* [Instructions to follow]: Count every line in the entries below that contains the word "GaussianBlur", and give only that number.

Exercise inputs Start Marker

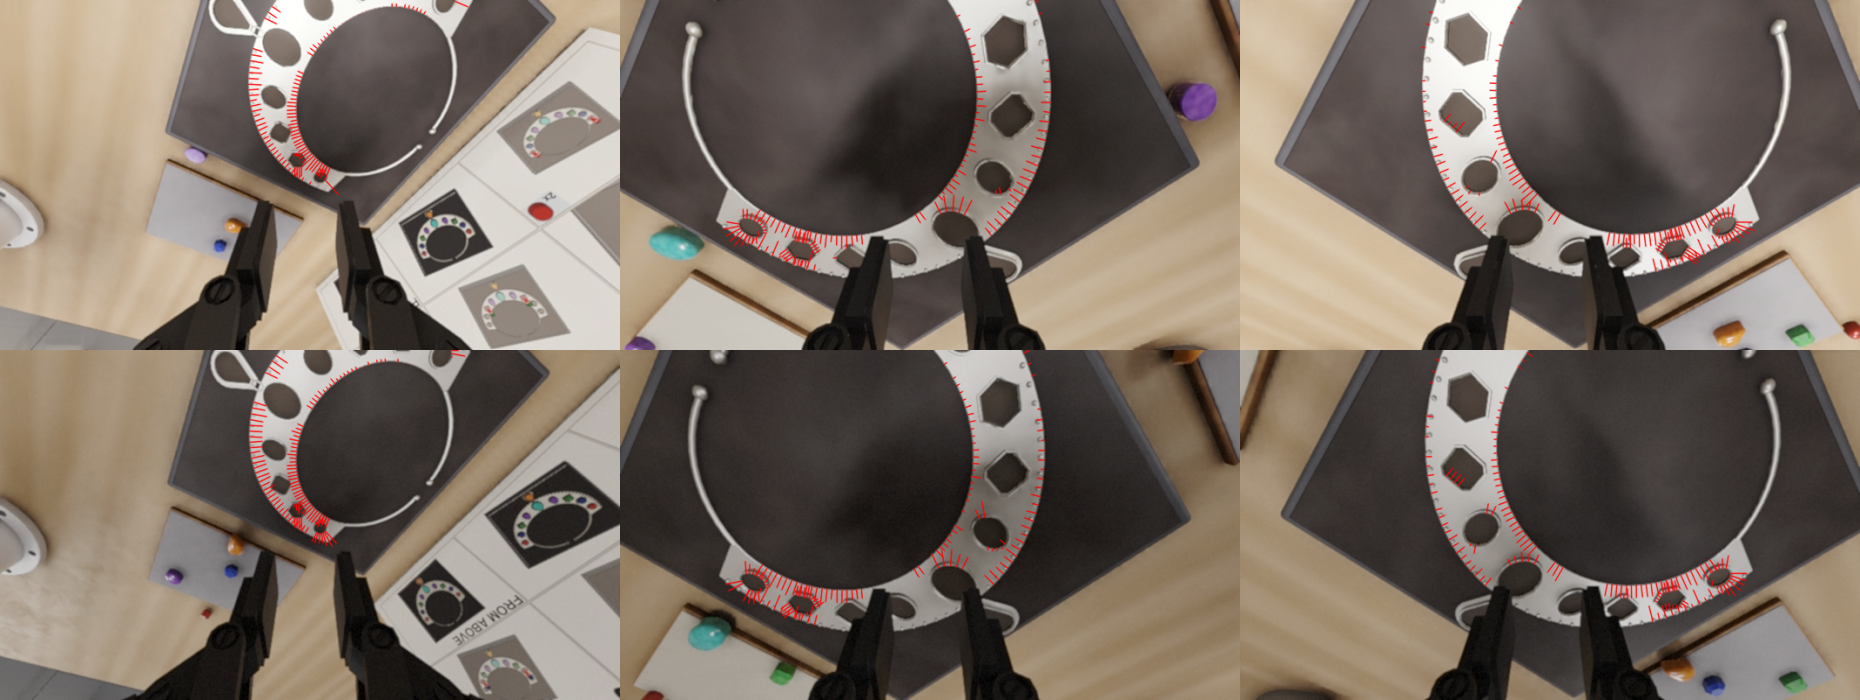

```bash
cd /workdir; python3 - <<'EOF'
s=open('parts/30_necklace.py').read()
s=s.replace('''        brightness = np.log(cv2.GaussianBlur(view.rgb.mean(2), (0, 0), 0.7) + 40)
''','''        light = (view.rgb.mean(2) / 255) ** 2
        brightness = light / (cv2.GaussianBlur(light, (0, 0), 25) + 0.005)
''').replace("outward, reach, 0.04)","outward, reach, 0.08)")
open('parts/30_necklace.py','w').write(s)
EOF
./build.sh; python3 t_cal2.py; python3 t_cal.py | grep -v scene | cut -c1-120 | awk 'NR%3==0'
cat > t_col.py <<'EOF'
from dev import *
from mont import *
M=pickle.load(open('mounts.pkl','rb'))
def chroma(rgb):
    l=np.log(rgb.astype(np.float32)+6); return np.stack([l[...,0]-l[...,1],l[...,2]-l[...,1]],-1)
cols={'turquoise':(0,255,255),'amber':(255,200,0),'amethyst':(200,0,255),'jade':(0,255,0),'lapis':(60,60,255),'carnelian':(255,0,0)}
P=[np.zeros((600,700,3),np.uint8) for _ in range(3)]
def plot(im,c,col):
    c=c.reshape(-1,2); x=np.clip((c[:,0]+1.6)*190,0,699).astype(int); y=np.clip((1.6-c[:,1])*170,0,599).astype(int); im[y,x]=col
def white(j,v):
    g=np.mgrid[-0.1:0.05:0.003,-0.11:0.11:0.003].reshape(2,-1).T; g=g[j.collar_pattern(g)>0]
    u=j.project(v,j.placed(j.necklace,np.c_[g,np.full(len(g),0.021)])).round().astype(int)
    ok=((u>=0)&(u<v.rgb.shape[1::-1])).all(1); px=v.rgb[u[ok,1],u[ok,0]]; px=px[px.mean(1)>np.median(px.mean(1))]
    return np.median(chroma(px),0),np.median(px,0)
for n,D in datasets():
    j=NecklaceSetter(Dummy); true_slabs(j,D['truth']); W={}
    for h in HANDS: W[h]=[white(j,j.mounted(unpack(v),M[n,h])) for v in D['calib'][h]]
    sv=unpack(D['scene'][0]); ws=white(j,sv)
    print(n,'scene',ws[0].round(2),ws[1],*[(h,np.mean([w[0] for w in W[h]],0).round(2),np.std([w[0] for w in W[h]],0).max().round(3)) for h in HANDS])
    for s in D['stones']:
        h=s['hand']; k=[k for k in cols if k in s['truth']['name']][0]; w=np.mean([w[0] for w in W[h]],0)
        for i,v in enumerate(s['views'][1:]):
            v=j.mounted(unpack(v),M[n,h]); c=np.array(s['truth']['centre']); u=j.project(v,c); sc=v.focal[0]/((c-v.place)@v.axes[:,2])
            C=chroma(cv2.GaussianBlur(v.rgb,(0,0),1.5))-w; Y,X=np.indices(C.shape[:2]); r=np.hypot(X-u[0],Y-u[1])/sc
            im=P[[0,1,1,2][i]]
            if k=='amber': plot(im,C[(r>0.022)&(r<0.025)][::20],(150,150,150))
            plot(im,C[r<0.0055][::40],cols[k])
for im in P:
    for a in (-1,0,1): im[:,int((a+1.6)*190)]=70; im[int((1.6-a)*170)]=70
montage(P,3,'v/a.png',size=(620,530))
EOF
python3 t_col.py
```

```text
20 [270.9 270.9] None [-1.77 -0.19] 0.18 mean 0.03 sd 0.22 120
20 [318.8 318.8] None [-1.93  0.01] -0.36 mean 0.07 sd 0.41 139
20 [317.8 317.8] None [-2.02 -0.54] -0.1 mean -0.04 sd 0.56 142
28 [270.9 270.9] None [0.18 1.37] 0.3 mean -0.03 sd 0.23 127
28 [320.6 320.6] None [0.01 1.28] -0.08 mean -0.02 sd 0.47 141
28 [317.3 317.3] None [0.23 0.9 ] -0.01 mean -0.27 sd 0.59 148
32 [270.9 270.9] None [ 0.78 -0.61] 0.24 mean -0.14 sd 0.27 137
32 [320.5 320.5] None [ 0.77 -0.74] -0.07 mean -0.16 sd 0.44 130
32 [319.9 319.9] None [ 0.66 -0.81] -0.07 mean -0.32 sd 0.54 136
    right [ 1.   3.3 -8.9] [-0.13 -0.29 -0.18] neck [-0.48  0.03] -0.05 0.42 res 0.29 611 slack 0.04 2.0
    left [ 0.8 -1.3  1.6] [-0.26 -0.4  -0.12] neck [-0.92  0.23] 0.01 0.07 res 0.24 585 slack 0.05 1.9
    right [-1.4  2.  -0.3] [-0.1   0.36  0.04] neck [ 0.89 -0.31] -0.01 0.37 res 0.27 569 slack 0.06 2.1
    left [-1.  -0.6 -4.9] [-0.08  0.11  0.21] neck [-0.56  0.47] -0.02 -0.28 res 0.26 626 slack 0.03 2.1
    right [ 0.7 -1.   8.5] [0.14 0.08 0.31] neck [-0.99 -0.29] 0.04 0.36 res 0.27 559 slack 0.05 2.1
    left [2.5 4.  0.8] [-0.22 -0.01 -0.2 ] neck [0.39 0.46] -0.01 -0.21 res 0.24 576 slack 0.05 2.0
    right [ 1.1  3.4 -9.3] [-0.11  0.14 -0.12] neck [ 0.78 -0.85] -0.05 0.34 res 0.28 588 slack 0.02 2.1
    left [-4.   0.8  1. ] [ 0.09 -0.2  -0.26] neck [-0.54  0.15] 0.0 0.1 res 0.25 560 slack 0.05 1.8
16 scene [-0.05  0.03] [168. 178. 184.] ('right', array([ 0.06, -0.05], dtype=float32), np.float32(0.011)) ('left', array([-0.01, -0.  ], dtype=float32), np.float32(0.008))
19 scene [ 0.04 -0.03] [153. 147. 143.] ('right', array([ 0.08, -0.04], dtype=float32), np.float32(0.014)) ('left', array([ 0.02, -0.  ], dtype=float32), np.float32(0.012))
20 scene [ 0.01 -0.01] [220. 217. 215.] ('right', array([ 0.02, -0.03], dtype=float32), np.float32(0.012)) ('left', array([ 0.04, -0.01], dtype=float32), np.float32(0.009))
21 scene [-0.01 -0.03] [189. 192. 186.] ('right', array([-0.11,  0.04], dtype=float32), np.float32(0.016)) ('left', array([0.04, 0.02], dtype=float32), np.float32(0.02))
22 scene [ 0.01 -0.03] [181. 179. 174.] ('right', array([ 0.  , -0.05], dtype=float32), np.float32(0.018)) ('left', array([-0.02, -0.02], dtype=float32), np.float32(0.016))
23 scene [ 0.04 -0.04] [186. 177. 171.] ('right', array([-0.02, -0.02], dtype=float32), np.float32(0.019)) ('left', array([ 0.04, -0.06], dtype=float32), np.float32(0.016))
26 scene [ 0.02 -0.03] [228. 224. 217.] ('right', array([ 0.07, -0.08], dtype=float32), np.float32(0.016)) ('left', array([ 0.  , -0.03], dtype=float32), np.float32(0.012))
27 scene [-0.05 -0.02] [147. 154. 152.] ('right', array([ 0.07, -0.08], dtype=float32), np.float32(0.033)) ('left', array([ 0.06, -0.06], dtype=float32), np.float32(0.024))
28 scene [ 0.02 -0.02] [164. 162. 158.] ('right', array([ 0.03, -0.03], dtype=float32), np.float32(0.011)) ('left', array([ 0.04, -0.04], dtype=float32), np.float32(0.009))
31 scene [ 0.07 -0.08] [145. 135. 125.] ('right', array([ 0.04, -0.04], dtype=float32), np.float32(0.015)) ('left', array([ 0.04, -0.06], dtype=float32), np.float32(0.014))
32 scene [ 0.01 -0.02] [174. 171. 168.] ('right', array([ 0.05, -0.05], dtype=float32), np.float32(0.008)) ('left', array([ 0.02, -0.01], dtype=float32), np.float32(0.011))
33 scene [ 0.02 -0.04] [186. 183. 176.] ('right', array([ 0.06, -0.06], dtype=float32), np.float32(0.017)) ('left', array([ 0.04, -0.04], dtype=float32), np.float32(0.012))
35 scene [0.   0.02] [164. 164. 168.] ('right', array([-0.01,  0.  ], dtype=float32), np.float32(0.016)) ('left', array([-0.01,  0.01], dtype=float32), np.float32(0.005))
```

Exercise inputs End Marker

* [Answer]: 3